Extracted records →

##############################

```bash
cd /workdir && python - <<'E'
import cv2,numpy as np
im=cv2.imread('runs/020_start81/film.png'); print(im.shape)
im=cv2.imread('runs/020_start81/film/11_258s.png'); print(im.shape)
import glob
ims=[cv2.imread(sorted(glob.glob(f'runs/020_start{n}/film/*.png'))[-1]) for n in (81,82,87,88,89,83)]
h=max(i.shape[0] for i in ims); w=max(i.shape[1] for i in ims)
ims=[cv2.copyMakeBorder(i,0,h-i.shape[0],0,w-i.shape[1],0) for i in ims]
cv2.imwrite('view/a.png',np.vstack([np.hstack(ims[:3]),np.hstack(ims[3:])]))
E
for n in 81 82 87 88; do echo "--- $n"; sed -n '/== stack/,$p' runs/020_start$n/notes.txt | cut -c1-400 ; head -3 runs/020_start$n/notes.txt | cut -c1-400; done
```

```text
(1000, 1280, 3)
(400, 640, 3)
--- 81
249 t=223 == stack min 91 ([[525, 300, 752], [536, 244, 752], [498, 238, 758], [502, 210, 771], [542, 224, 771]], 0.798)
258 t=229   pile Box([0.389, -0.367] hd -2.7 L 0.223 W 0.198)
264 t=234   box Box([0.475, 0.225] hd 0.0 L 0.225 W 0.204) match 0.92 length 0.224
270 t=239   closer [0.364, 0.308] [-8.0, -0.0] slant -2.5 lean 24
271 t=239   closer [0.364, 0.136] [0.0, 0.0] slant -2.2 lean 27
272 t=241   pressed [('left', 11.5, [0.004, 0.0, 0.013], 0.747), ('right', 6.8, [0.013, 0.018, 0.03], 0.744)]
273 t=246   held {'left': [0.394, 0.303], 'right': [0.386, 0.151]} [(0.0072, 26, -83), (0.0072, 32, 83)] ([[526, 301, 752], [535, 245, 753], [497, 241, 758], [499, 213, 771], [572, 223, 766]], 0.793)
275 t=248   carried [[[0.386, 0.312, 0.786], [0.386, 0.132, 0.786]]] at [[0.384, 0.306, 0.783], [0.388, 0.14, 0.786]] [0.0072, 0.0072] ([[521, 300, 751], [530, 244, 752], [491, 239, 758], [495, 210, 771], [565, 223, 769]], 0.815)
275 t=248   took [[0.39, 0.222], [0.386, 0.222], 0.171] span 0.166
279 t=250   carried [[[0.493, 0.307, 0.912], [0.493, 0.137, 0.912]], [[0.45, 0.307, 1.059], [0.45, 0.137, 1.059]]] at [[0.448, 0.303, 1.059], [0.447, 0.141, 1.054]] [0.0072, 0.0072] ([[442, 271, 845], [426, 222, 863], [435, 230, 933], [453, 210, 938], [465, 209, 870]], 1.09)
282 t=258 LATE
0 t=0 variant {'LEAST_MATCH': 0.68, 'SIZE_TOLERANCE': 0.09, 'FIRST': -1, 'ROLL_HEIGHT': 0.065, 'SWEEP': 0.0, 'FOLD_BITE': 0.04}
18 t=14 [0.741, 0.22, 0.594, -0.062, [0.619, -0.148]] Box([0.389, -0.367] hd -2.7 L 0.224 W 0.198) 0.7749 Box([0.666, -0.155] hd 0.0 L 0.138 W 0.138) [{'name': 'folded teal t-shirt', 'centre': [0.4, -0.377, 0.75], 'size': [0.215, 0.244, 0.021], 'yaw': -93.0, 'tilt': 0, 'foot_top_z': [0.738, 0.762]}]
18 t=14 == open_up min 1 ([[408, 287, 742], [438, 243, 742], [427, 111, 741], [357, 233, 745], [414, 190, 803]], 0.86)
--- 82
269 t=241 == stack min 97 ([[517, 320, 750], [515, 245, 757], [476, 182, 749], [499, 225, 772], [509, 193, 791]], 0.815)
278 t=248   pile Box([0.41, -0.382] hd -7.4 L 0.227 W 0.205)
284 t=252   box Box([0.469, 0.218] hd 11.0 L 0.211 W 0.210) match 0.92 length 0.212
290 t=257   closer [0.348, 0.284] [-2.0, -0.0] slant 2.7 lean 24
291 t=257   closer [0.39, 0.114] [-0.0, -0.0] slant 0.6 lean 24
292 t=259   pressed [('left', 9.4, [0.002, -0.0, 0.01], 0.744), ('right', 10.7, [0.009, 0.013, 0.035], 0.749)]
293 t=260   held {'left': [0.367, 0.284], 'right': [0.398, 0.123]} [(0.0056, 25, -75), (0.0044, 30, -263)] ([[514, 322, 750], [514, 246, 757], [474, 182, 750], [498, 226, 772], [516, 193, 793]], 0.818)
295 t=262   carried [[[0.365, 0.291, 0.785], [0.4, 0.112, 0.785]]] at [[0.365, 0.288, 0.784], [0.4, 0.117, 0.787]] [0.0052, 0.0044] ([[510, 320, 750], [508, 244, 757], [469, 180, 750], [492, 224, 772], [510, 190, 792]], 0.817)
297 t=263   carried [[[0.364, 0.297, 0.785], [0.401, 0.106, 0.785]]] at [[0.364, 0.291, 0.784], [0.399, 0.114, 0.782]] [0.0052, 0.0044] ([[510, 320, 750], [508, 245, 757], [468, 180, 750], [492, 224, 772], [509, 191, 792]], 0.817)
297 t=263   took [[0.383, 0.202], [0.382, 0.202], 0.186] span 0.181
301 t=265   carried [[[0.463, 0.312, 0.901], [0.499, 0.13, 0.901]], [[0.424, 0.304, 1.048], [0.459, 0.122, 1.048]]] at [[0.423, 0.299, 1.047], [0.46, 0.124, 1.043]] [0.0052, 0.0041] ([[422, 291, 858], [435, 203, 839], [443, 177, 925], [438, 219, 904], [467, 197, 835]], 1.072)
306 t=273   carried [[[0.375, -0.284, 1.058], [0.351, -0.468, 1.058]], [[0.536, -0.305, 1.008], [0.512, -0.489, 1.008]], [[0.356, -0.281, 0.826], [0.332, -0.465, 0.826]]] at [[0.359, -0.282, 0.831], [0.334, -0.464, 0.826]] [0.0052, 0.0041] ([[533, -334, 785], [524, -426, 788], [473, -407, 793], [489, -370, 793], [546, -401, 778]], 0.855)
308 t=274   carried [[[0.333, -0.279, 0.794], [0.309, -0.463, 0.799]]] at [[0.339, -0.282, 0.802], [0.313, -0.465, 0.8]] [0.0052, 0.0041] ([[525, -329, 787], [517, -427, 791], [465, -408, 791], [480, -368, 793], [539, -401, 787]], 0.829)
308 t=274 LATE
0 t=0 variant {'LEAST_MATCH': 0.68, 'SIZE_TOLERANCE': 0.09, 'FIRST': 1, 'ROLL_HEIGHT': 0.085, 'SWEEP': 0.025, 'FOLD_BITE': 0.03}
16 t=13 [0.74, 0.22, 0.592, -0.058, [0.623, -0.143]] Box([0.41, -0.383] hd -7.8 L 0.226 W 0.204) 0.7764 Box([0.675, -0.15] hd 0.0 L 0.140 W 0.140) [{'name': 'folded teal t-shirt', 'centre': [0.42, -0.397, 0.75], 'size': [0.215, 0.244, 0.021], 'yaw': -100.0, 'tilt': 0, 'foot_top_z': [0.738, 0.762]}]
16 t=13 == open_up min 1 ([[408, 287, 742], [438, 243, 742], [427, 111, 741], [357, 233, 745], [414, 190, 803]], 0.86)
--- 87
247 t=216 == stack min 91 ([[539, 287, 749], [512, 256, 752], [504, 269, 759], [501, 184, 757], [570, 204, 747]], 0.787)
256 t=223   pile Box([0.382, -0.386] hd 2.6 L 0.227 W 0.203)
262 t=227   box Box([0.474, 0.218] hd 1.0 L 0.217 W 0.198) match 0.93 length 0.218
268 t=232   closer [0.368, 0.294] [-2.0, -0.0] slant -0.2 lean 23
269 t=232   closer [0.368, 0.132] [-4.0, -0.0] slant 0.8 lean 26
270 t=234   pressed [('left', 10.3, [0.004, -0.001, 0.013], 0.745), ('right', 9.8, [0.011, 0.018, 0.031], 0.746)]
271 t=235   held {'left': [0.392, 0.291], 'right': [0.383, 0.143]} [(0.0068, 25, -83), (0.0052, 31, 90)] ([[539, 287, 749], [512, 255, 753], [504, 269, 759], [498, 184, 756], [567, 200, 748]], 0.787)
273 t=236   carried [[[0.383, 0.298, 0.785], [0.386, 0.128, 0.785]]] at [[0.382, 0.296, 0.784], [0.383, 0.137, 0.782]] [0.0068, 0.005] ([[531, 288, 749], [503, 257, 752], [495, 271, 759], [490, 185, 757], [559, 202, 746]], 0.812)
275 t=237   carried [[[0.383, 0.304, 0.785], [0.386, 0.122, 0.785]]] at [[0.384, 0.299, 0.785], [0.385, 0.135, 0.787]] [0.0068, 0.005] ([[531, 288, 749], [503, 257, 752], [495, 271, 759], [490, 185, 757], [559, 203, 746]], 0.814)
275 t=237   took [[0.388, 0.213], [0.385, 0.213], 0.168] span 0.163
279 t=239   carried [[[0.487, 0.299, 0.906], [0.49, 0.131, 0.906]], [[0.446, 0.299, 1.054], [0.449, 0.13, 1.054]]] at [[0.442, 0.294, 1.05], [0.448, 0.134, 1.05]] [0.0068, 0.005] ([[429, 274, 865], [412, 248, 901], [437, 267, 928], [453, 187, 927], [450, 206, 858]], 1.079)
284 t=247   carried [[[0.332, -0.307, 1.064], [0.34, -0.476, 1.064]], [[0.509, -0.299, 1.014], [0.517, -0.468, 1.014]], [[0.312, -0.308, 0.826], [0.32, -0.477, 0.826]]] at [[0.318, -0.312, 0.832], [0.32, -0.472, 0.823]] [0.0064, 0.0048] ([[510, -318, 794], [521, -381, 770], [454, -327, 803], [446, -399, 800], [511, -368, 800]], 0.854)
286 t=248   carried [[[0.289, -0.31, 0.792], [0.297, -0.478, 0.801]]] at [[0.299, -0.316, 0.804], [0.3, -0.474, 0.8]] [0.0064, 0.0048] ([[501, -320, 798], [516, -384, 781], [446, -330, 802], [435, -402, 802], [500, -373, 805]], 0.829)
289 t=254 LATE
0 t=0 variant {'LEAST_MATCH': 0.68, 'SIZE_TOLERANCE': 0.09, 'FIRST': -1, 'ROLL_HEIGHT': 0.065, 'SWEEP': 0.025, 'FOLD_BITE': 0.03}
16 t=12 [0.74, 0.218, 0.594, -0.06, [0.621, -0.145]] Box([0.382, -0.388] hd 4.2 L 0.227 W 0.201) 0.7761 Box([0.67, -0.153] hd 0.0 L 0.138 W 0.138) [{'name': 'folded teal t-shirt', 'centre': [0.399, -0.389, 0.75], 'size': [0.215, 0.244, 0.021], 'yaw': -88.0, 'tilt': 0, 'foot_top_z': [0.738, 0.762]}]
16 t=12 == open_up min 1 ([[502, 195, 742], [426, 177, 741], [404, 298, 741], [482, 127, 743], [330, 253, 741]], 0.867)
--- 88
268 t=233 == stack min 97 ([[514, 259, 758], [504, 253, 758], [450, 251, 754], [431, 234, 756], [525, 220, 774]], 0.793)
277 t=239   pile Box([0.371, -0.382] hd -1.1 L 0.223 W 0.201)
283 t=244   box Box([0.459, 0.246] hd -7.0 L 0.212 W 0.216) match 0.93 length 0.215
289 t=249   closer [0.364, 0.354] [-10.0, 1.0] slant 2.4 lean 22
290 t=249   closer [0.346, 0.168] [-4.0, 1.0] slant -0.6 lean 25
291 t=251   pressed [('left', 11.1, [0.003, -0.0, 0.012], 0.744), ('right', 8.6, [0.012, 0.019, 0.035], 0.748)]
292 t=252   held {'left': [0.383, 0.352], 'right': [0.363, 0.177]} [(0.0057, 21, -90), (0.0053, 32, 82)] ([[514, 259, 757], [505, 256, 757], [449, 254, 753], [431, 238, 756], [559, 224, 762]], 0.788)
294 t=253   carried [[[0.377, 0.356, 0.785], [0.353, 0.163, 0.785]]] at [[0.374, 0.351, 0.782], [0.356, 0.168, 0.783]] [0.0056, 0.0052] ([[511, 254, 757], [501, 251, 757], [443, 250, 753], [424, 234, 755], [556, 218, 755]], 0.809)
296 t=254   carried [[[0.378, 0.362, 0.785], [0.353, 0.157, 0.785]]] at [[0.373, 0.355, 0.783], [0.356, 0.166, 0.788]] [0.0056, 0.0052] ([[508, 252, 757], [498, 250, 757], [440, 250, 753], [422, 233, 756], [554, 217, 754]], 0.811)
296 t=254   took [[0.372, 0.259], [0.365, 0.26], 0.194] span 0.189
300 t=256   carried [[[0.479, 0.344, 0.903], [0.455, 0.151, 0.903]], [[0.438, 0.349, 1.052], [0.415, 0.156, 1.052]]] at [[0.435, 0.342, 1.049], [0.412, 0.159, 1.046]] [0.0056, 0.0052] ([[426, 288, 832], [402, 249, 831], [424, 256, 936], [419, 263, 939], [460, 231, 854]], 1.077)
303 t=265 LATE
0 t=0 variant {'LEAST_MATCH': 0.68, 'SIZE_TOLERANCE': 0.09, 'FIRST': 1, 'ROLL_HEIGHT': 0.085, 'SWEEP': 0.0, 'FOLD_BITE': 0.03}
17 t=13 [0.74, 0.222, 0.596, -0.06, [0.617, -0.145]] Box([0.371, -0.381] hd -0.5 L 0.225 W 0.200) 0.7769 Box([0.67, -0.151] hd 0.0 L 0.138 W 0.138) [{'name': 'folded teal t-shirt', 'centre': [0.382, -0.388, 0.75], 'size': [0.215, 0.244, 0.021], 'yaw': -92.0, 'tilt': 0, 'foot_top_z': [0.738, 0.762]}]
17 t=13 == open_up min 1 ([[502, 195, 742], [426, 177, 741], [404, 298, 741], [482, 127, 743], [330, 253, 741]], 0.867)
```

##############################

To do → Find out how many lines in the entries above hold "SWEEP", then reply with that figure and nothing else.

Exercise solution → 4